Perhaps the government is counting on the U.S. dollar being so devalued in 50 or 100 years that it will be much easier to pay off the national debt by then. This logic almost sounds sensible, as no one would deny that the dollar’s value is melting like an ice cube in a heat wave:
Besides, there’s no denying that other countries are already using ultra-long-term sovereign bonds. Currently, over a dozen developed nations offer bonds with durations from 40 to 100 years; Canada has had a 50-year bond since 2014, and Ireland, Belgium, and Mexico have issued 100-year bonds.
Corporations have issued century-long bonds, as well. For instance, J.C. Penney issued $500 million worth of 100-year bonds in 1997; the interest rate on those bonds was of 7.625% – pretty enticing, right? Actually, those bonds now trade at 22.5 cents on the dollar, and there’s a long way to go before they mature in 2097.

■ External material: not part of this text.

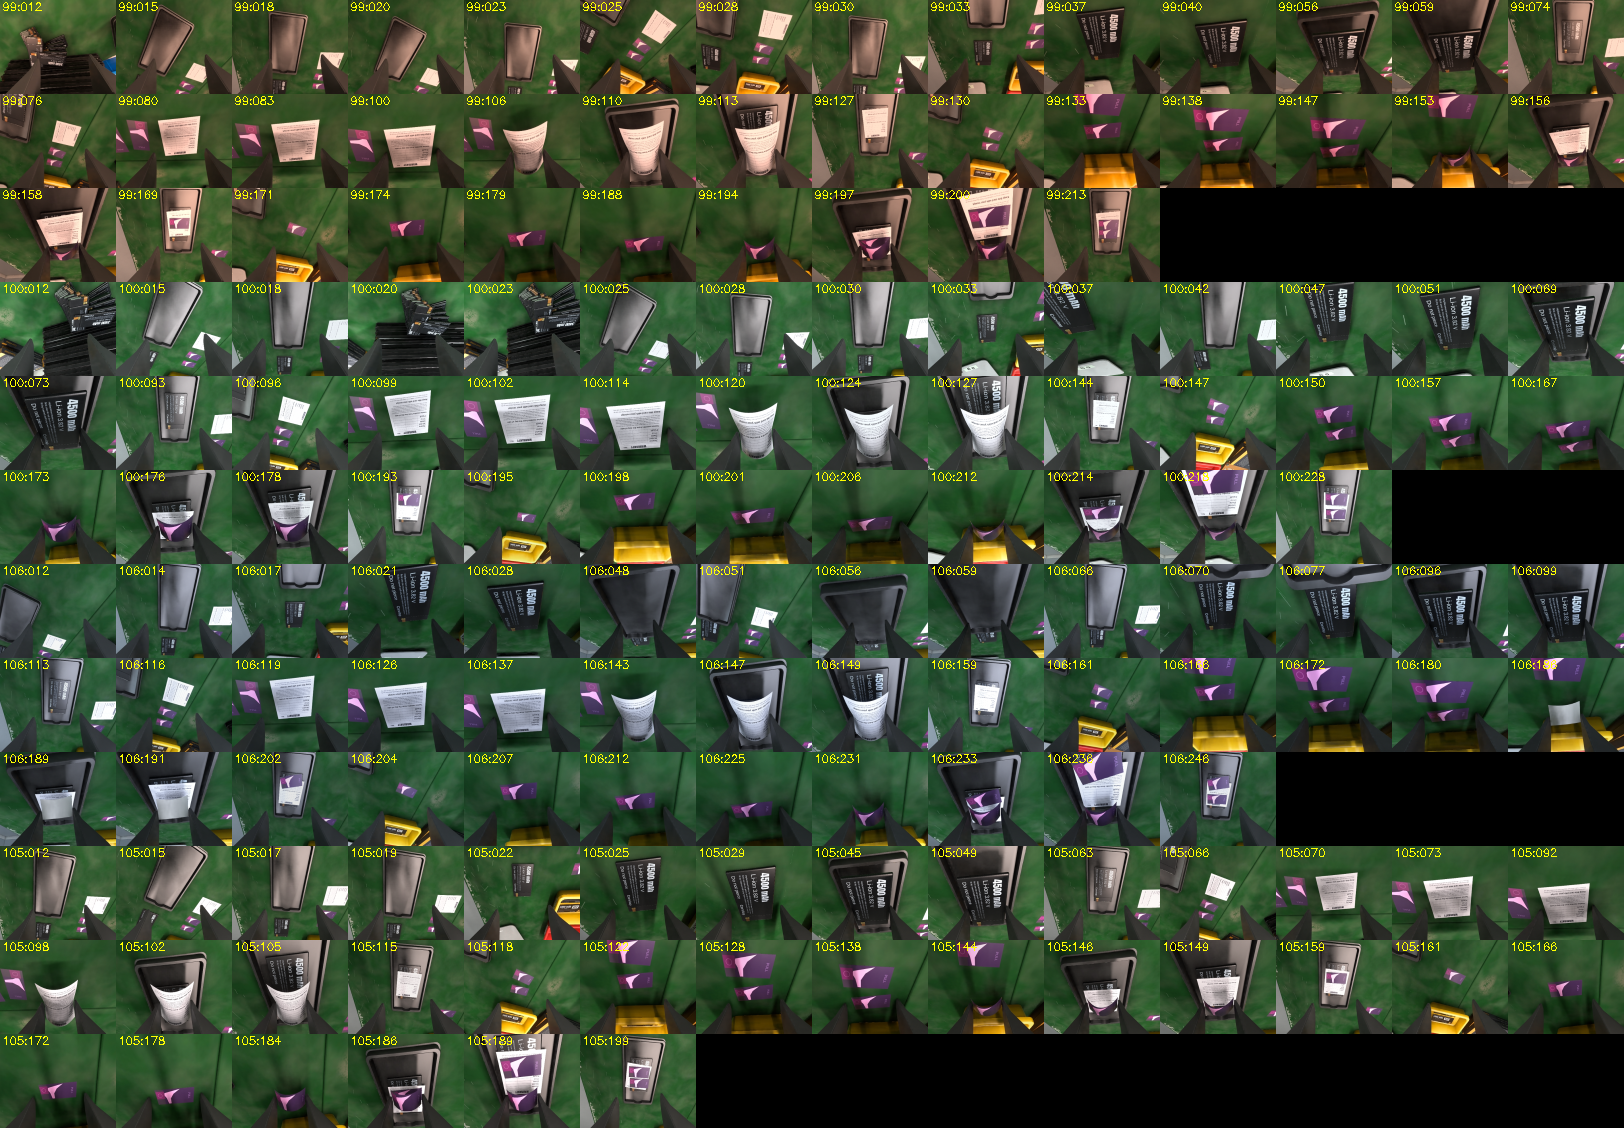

I suppose we could blame that on J.C. Penney’s problems – the Amazon-induced “retail-pocalypse,” as they call it – more than on any inherent shortcomings of 100-year bonds. There’s a whole lot more at stake, though, when the world’s most powerful nation ventures into experimental finance than when J.C. Penney does it.
Not that any of us can stop this from happening – it’s the next tool they’ll reach for when they’ve run out of room to slash interest rates. With the interest payments on the federal debt set to exceed the entire national defense budget within 10 years, there’s pressure to do something, or at least look like they’re doing something.
And so, the government will kick the can down the road once again – very, very far down the road, until we’ve gone too far and can’t find our way back.